La professionalità avrebbe, peraltro, imposto, a giornaliste e giornalisti, di informare sul fatto che, secondo i dati sanitari europei, il tabagismo, l’obesità, la mancanza di esercizio fisico e la cattiva alimentazione, uccidono più del Covid-19. Senza contare che in Africa, ogni anno, cento volte più persone, rispetto a tutti i morti di Covid-19, soccombono a causa della tubercolosi, della malaria e delle conseguenze della malnutrizione.
Ciononostante, per più di un anno, il Coronavirus è stato presentato come il problema numero uno dell’umanità suffragato da cifre e numeri, quotidianamente snocciolati in modo acritico, da giornali, radio e televisioni di tutto il mondo.
Ma c’è di più: l’isolamento, a cui sono stati costretti molti stati del Sud del mondo, a causa degli scenari catastrofici, che poi si sono rivelati assolutamente esagerati, ha parzialmente causato il crollo dell’economia informale in questi stessi paesi.
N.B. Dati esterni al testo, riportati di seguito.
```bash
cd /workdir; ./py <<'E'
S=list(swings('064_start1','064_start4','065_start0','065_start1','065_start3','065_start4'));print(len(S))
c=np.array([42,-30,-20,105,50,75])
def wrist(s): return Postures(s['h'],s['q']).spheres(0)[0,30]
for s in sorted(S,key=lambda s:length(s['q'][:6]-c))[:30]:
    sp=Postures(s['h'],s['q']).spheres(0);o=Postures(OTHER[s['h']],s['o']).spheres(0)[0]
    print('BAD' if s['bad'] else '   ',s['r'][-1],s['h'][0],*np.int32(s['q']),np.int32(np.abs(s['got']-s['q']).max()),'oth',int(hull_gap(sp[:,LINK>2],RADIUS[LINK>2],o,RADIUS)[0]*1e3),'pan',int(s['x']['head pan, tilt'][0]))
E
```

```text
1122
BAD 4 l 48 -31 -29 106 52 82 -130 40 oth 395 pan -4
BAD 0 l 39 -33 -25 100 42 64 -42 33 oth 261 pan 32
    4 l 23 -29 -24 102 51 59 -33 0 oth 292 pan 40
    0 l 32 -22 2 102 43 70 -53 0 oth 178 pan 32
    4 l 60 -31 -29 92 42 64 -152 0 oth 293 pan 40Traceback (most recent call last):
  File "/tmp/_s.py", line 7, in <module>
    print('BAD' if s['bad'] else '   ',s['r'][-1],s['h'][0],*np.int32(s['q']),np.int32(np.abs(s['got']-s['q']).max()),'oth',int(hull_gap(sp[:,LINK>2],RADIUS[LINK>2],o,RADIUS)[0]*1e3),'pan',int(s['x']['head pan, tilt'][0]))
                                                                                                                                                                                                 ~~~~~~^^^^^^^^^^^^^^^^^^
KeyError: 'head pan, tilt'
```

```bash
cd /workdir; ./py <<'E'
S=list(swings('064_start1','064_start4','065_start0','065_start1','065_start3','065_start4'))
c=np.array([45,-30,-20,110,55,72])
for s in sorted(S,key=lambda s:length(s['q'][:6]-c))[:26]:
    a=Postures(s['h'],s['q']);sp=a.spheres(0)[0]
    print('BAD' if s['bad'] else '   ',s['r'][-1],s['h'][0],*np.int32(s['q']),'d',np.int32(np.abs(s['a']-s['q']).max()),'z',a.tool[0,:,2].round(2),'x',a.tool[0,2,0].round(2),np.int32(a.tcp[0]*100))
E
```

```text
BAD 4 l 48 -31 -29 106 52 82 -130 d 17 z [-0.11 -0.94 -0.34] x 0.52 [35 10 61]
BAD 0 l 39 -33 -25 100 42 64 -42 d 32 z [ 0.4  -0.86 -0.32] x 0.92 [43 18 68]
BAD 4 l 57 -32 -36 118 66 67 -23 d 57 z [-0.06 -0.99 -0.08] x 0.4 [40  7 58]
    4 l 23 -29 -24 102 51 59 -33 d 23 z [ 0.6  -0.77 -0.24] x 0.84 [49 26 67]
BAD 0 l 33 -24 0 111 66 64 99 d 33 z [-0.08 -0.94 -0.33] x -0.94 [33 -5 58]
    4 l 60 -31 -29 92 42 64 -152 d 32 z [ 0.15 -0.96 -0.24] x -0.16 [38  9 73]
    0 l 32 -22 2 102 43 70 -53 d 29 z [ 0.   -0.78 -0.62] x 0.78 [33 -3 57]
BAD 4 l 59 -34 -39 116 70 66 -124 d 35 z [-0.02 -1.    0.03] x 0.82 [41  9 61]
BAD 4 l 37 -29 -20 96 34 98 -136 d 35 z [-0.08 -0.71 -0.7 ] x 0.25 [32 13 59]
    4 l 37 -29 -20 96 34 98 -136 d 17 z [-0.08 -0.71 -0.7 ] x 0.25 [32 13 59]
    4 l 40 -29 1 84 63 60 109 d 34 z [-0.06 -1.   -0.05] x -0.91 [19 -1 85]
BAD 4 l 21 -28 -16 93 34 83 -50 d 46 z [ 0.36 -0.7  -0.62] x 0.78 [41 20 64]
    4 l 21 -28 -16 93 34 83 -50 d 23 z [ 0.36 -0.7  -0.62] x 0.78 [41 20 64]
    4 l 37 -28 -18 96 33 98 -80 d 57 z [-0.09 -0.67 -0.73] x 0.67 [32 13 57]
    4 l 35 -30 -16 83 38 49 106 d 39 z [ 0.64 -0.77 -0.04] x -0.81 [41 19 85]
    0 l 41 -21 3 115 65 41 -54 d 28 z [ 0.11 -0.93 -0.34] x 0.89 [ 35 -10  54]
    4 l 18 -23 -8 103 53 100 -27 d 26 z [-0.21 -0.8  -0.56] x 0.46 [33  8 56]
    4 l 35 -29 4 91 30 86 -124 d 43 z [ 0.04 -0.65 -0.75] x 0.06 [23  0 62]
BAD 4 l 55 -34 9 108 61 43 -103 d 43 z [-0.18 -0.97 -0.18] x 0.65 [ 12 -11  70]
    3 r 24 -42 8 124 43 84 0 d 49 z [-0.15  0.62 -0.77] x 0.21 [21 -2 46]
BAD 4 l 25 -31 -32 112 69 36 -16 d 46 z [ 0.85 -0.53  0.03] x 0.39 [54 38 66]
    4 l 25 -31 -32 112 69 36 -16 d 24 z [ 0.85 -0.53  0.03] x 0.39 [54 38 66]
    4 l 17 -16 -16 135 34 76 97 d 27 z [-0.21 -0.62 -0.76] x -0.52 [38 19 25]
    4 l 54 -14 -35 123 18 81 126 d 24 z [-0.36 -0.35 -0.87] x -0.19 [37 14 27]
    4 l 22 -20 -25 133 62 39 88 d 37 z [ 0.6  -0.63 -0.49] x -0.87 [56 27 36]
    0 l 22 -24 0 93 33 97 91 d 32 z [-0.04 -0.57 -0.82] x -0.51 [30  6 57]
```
Le conseguenze sono l’aumento della miseria, della fame e dei decessi che vanno ben oltre ciò che il virus avrebbe mai potuto causare. Ci sono ottimi di studi sull’argomento, realizzati da prestigiose università e da organizzazioni di aiuto allo sviluppo. Come giornalisti, bisognerebbe prendersi il tempo di leggerli, per farsi un’idea di quanto sia complesso il fenomeno. Invece, spesso, ci si accontenta di ripetere meccanicamente le cifre e le statistiche propinate dalle autorità sanitarie e dai governi. Si tratta sicuramente di un modo molto comodo ma che non rende giustizia all’informazione.
Intendiamoci! Non si tratta di banalizzare la pandemia che è senza dubbio pericolosa, soprattutto per i soggetti in età avanzata e con gravi malattie. Infatti, una persona anziana su cinque può morire a causa del virus. D’altra parte, il tasso di mortalità per gli under 20 senza malattie pregresse è lo 0,00004%, una percentuale appena misurabile. Per i giovani sani, un’infezione di questo tipo è pericolosa quanto farsi un giro in bicicletta.